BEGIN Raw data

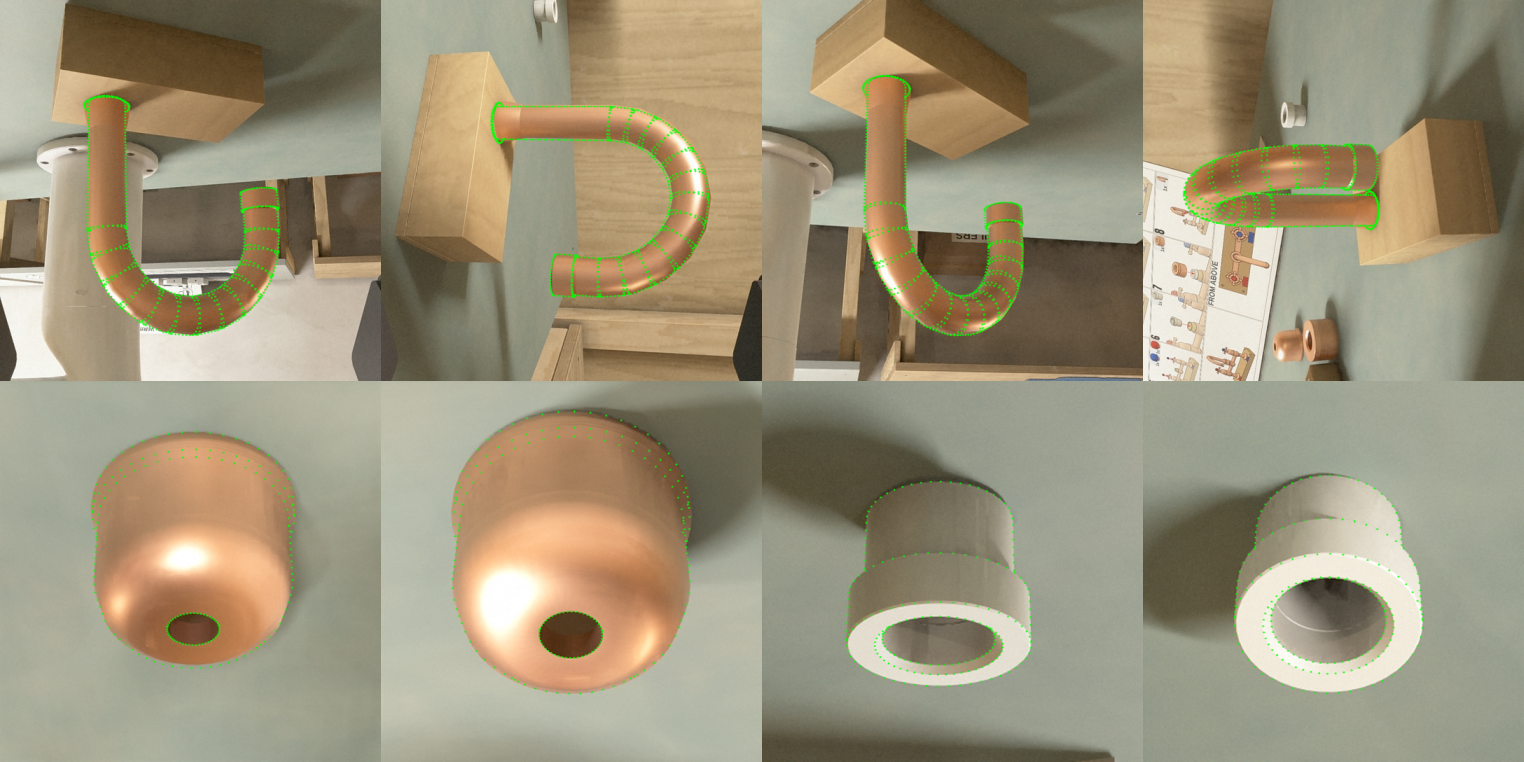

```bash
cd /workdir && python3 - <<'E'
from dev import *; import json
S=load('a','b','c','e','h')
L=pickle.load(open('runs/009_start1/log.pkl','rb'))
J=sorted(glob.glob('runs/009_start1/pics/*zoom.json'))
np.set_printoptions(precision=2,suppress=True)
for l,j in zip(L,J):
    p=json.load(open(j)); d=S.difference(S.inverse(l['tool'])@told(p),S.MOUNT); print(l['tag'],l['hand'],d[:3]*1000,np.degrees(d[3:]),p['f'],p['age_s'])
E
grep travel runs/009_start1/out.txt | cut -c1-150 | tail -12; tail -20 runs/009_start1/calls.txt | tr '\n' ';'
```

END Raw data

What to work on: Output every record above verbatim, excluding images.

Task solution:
```bash
cd /workdir && python3 - <<'E'
from dev import *; import json
S=load('a','b','c','e','h')
L=pickle.load(open('runs/009_start1/log.pkl','rb'))
J=sorted(glob.glob('runs/009_start1/pics/*zoom.json'))
np.set_printoptions(precision=2,suppress=True)
for l,j in zip(L,J):
    p=json.load(open(j)); d=S.difference(S.inverse(l['tool'])@told(p),S.MOUNT); print(l['tag'],l['hand'],d[:3]*1000,np.degrees(d[3:]),p['f'],p['age_s'])
E
grep travel runs/009_start1/out.txt | cut -c1-150 | tail -12; tail -20 runs/009_start1/calls.txt | tr '\n' ';'
```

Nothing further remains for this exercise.